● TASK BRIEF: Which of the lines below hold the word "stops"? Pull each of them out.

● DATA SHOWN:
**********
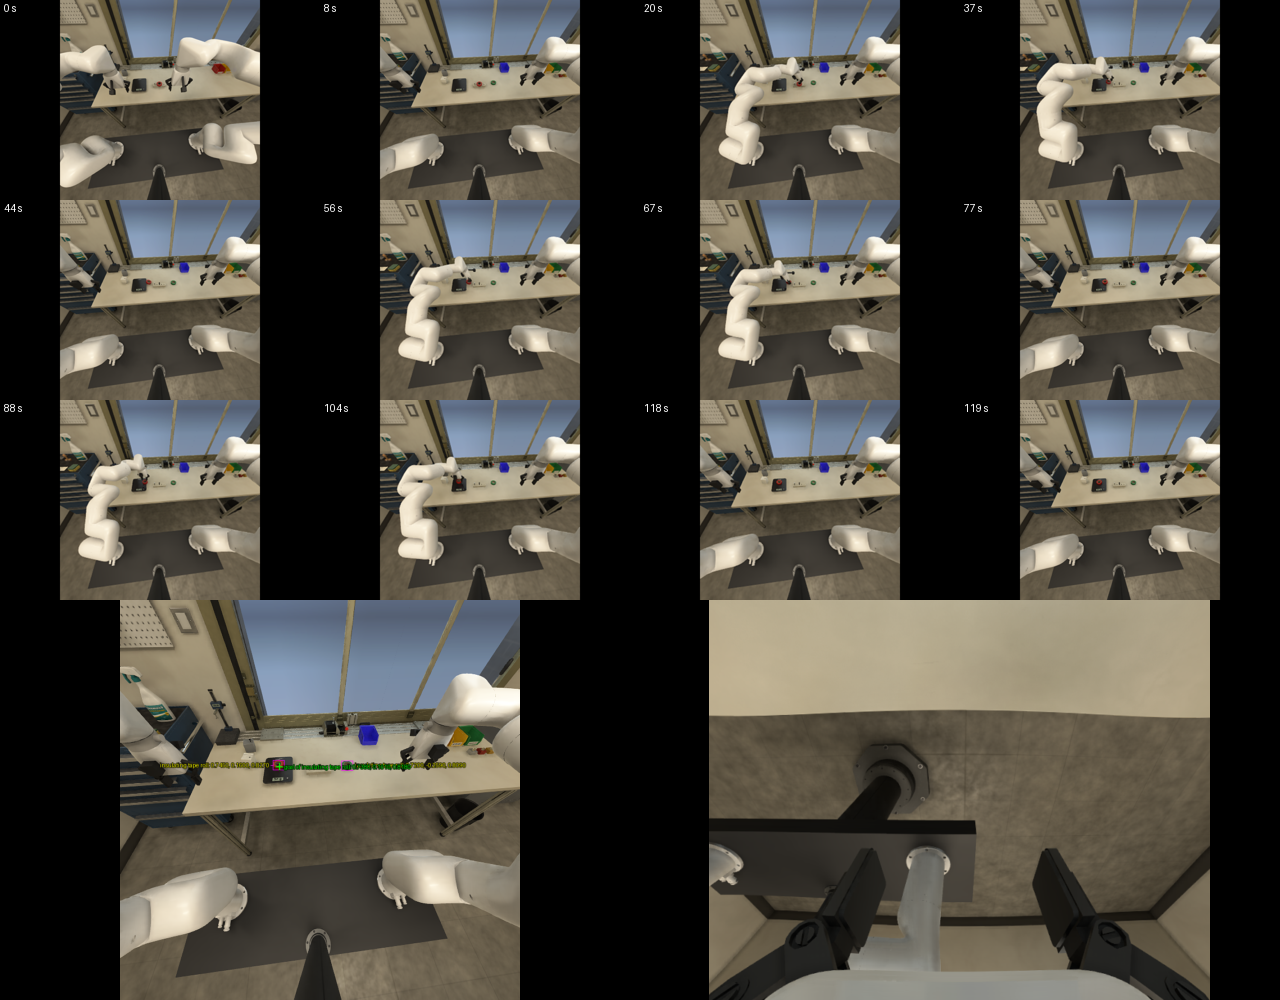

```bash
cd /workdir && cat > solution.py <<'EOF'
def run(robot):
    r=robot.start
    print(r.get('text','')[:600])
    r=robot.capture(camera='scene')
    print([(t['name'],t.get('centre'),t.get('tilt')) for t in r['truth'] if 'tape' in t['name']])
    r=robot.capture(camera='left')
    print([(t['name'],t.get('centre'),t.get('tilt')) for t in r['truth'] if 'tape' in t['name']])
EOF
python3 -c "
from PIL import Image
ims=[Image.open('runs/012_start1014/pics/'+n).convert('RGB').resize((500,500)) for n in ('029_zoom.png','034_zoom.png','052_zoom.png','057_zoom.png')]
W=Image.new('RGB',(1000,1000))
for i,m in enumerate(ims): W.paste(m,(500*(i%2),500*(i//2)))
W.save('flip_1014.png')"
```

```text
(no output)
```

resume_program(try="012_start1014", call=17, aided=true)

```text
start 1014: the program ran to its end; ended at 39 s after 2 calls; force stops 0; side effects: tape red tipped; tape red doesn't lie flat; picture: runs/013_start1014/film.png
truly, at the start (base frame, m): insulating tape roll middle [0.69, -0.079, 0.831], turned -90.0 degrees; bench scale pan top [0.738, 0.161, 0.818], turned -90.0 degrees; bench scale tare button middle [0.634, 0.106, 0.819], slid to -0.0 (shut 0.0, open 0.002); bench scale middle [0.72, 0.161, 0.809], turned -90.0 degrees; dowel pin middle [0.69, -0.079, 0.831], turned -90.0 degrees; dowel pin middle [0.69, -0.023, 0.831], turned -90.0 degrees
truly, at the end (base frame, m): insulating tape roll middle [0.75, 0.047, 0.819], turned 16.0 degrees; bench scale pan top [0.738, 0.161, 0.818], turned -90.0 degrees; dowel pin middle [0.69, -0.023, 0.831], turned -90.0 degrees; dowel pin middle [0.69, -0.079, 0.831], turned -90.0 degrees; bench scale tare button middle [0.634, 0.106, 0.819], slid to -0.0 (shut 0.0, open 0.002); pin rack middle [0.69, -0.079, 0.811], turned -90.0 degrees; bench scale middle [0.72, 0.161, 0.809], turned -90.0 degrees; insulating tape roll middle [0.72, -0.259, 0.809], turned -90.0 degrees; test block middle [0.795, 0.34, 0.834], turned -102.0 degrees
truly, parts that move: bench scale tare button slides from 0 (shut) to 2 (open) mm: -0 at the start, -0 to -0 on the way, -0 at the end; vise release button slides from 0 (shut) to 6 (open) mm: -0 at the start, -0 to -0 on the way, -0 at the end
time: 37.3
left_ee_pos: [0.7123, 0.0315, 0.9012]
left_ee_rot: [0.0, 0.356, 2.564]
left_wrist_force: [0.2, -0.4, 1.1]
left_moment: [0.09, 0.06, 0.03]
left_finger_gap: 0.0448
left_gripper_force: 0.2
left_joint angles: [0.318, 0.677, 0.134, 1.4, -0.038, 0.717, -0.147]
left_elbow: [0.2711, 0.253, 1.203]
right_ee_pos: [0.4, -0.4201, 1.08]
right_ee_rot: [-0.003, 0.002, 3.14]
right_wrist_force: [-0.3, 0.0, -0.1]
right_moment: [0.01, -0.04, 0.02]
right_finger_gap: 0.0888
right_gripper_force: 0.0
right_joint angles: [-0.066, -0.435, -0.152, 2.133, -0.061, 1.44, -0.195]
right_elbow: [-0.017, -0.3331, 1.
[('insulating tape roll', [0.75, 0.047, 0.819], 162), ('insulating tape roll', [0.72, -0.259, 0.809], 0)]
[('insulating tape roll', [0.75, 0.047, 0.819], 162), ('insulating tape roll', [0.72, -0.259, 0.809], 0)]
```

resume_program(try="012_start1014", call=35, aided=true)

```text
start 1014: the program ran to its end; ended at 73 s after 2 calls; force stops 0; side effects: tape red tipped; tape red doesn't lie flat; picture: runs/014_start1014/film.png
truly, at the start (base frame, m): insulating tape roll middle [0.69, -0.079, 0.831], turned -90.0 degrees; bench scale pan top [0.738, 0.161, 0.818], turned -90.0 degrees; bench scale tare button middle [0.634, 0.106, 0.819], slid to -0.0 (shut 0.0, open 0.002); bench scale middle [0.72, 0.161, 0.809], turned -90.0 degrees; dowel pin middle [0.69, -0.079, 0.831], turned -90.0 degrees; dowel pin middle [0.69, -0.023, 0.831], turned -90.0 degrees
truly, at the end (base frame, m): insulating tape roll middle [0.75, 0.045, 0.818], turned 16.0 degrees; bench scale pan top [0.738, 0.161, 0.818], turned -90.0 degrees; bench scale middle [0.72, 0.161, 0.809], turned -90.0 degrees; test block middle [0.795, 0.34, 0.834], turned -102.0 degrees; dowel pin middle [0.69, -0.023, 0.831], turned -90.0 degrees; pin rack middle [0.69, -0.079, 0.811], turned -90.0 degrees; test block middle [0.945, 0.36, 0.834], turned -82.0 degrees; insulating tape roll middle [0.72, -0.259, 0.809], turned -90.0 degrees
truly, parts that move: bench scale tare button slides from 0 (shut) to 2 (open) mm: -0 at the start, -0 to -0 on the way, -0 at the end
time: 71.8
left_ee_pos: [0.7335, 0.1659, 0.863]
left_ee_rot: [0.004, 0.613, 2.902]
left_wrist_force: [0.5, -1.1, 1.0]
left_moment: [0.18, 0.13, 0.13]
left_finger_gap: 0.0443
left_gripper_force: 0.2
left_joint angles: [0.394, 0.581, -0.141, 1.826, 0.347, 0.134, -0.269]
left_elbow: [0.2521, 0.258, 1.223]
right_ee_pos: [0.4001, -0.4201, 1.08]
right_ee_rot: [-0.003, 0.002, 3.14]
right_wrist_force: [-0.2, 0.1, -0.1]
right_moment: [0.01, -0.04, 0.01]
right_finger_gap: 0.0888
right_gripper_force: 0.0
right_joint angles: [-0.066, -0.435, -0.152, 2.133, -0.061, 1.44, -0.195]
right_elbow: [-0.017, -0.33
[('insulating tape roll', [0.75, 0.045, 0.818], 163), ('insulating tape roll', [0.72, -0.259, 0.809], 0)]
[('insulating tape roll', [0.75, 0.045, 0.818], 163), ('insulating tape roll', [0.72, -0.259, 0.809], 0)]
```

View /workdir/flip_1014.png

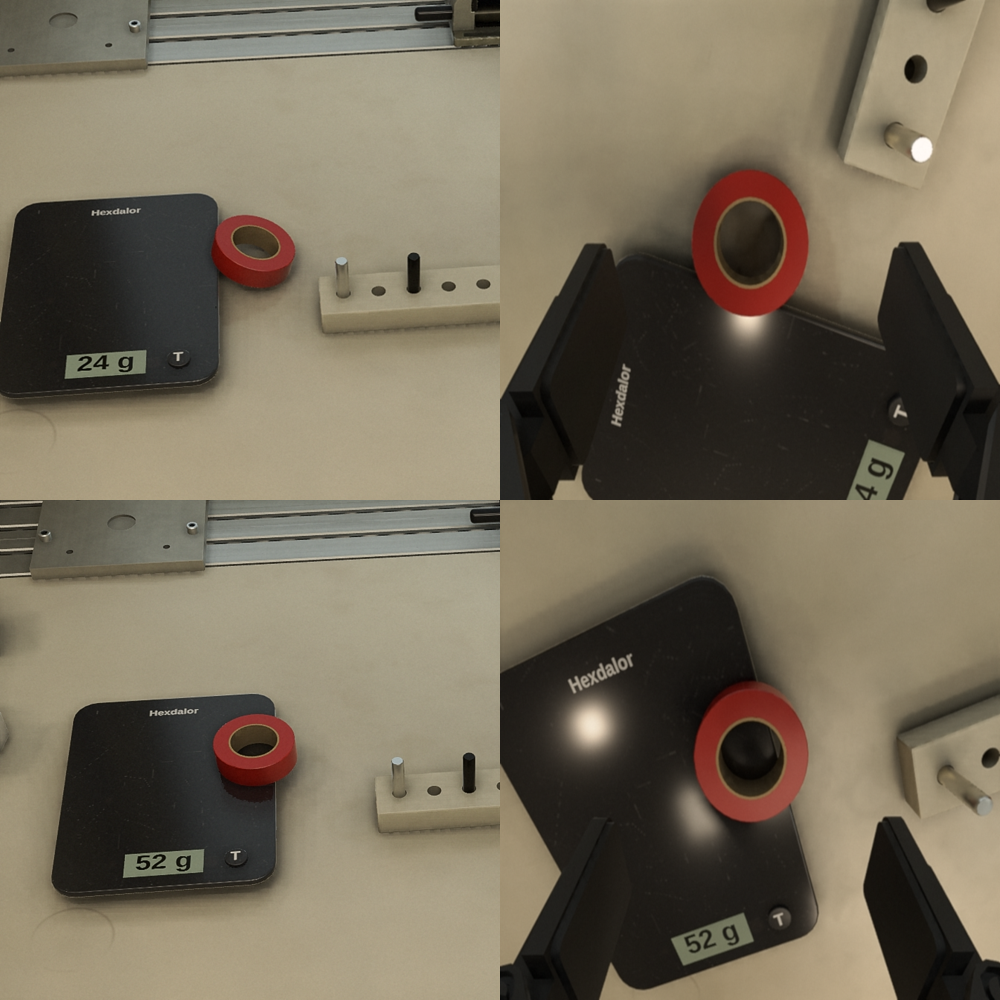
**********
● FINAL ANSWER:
start 1014: the program ran to its end; ended at 39 s after 2 calls; force stops 0; side effects: tape red tipped; tape red doesn't lie flat; picture: runs/013_start1014/film.png
start 1014: the program ran to its end; ended at 73 s after 2 calls; force stops 0; side effects: tape red tipped; tape red doesn't lie flat; picture: runs/014_start1014/film.png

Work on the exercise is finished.